WNY connections to a newly administered HIV treatment

May 30, 2021

Earlier this month, a downtown Buffalo clinic began administering a treatment for Human Immunodeficiency Virus that replaces a daily diet of pills with a monthly pair of injections. Cabenuva's path to approval by the Food and Drug Administration earlier this year passed through Buffalo.


Cabenuva combines Cabotegravir and Rilpivirine. The HIV treatment gained the approval of the FDA in January 2021. Evergreen Health, located in downtown Buffalo, announced May 4 it had begun using the treatment on a handful of patients.

Evergreen Health began distributing an injected HIV treatment to a limited number of patients in early May. That treatment, Cabenuva, was approved by the FDA in January.
Credit Michael Mroziak, WBFO

“This medication is definitely not for everybody. The patient has to be already controlled in HIV with conventionally available oral medication,” said Dr. Alyssa Shon, a physician at Evergreen Health who conducted clinical trials of Cabenuva through the University at Buffalo’s Jacobs School of Medicine and Biomedical Sciences. “They have to be already suppressed, meaning that their viral load has to be less than 50 (viral copies per milliliter of blood) on currently available medications. And they cannot have any resistance to any of the components of this drug.”

Prior to the FDA’s approval, patients in the trial had started the medication to ensure they would not have an allergic reaction or any other adverse responses to the treatment. The medications, according to Dr. Shon, were tolerated very well.

Qualified patients must first take a pill-based lead-in for 28 days before transitioning to injections. Recipients get two per monthly visit, in the gluteal section. Those interested in switching to the shots may do so because of pill fatigue, Dr. Shon suggested, but also because some do feel a stigma of living with HIV.

“Some of my patients have told me they hide their pill bottles, in fear of people looking at their medication bottles and knowing they have HIV,” she said. “And also, this kind of eliminates that process because they wouldn't be having any pills at home. They will be coming into the doctor's office, places like Evergreen and get their monthly injections. And then, they wouldn't have any pills to take for HIV at home.”

Evergreen Health, according to its 2020 numbers, provides care to an estimated 1,600 people living with HIV/AIDS. New York State has not yet released its 2020 statistics, but as of 2019 an estimated 3,400 people lived their diagnosis.

Erie County's new HIV cases, year to year, have generally gone down since 2015, when 120 cases were identified. But 2019's 75 new cases were up from 46 in 2018. What concerns health officials now is an upward trend in sexually transmitted diseases during the COVID-19 pandemic. The concern, according to Erie County Health Commissioner Dr. Gale Burstein, is the possibility of more infections than what are recorded.

“I think the problem with with the pandemic is that less people sought preventive care. We saw a decrease in in chlamydia cases. And we think it's not because there was less chlamydia. We think that people weren't going out and getting tested,” Dr.
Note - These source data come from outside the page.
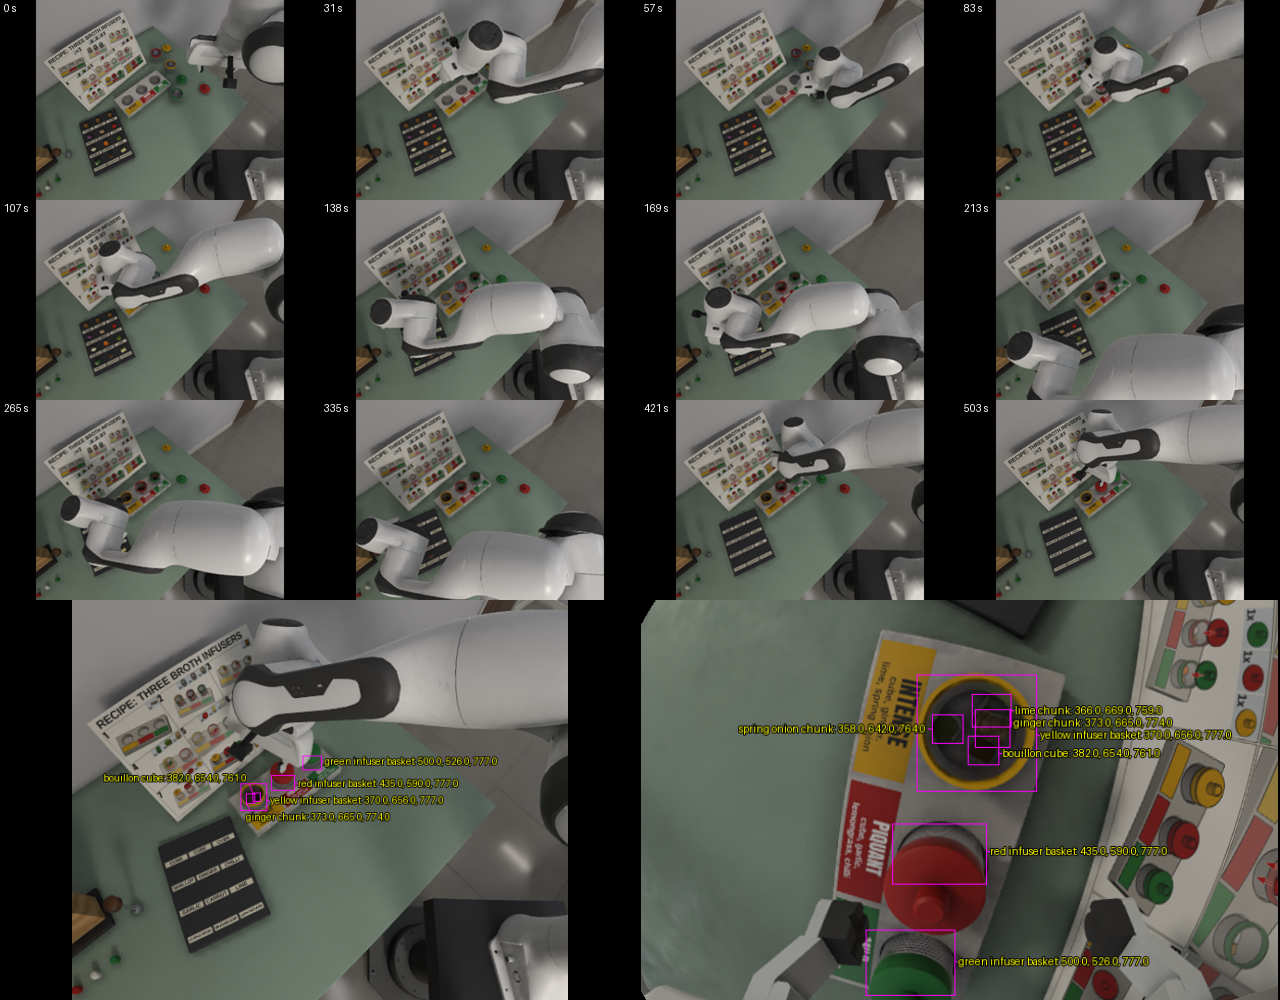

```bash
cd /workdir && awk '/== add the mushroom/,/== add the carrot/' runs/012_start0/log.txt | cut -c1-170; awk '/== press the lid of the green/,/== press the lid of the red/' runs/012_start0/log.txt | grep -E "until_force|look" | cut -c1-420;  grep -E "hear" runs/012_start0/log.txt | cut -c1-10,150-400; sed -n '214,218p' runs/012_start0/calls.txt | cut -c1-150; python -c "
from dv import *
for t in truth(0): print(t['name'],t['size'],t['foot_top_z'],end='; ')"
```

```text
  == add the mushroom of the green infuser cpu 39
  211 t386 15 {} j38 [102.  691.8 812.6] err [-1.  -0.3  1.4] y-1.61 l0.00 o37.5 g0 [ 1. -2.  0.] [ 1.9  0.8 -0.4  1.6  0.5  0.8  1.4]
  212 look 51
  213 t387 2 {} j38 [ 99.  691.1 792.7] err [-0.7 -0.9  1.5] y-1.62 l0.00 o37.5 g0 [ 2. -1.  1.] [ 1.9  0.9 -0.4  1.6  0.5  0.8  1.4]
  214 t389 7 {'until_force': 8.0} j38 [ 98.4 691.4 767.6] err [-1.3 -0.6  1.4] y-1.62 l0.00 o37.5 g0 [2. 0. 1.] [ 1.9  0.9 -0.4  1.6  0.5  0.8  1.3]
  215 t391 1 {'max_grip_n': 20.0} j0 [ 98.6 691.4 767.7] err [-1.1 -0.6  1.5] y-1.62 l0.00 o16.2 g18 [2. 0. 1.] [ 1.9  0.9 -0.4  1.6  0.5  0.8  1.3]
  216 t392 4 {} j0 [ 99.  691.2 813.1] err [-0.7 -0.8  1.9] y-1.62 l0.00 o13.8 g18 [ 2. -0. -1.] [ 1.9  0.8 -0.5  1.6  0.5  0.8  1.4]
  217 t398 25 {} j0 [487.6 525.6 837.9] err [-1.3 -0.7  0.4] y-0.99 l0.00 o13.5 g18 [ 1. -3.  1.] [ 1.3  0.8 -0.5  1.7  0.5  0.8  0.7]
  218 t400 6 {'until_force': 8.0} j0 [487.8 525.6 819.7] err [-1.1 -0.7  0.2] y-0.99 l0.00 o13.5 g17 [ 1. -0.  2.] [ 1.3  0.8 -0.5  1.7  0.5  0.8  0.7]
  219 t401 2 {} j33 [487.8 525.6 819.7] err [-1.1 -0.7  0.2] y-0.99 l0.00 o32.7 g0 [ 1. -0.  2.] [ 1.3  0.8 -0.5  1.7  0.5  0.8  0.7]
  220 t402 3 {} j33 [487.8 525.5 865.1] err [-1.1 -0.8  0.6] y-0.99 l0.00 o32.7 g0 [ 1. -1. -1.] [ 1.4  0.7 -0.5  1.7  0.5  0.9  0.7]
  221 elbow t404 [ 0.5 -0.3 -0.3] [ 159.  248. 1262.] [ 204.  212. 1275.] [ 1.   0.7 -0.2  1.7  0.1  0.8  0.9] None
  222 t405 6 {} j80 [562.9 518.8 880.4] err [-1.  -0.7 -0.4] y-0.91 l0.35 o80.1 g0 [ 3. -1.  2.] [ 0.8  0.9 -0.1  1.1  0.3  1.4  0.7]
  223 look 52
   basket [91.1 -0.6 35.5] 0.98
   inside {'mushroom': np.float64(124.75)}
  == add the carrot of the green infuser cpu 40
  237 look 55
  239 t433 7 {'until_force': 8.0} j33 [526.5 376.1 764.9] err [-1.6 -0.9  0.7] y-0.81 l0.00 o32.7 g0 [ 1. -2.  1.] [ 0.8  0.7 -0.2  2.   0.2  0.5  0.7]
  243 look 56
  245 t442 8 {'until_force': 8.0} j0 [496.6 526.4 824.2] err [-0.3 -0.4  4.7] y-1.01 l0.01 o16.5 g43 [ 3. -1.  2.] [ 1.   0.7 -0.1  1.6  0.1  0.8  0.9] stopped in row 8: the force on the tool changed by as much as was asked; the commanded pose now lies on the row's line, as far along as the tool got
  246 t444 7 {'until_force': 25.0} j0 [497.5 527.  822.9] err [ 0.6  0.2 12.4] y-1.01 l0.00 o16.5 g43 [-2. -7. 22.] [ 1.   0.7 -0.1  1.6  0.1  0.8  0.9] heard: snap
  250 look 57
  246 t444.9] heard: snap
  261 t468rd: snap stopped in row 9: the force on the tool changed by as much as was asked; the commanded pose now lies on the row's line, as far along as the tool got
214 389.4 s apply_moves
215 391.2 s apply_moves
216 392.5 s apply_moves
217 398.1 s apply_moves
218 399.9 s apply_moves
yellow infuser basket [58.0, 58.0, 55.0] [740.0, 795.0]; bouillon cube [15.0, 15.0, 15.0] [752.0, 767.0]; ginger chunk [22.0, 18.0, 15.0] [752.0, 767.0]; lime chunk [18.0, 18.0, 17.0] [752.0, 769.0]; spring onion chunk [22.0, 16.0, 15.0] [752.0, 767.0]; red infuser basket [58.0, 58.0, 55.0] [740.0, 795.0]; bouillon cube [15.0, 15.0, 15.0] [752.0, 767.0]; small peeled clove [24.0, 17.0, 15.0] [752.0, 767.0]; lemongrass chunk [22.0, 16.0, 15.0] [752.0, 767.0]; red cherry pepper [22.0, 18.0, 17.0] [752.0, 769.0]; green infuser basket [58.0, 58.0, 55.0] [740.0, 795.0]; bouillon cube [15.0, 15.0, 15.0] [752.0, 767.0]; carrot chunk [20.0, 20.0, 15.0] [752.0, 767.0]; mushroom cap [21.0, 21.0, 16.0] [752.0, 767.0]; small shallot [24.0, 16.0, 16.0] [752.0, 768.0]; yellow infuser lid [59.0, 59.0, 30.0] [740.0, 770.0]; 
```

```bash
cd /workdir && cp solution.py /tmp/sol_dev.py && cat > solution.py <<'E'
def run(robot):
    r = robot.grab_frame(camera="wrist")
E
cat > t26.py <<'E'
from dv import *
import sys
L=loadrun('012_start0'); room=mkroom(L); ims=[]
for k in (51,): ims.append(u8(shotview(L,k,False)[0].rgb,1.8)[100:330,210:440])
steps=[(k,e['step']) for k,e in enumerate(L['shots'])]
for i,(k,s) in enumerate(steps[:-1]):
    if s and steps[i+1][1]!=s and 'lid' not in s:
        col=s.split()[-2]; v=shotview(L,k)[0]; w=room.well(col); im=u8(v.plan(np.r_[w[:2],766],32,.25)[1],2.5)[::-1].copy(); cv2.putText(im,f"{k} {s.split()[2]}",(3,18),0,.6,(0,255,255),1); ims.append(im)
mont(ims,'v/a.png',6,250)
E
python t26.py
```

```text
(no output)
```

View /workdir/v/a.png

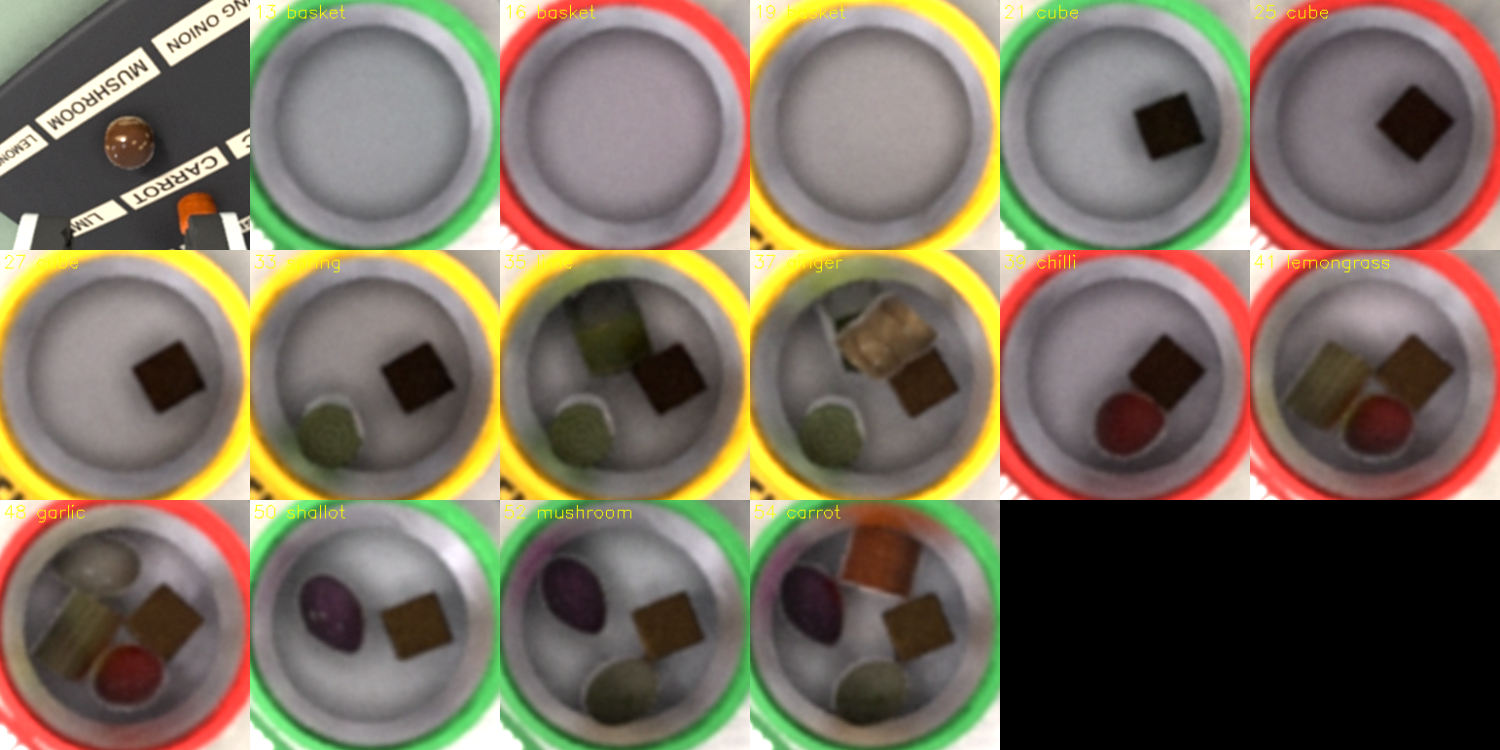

Burstein said. “It will be interesting to see the number of new HIV infections that are diagnosed in 2020 because, you know, you can't have a positive test unless you get a test in the first place.”

Long gone are the days, as in the 1980s, when an HIV-positive diagnosis was looked upon as a death sentence. The virus is now treatable and many living with HIV, through consistent treatment, are able to enjoy long, healthy, productive lives. Pre-exposure and post-exposure prophylaxes are available and function to keep patients "virally suppressed," meaning the virus is undetectable. Such treatments may also prevent the virus from being transmitted to another person.

Erie County provides HIV testing and wraparound services, including guidance toward clinics where individuals may receive direct treatment. Evergreen Health provides preventive prophylaxes.

There remain hurdles to making Cabenuva a more widely used option. It may only be administered by a specialty pharmacy or clinic. The patient cannot take it home and self-inject. And that's just one of the holdups. 

“Since the approval process in January, there was always some lag in in terms of getting patients on these drugs, because the insurance companies had to review whether they will put this medication into their formulary,” Dr. Shon said.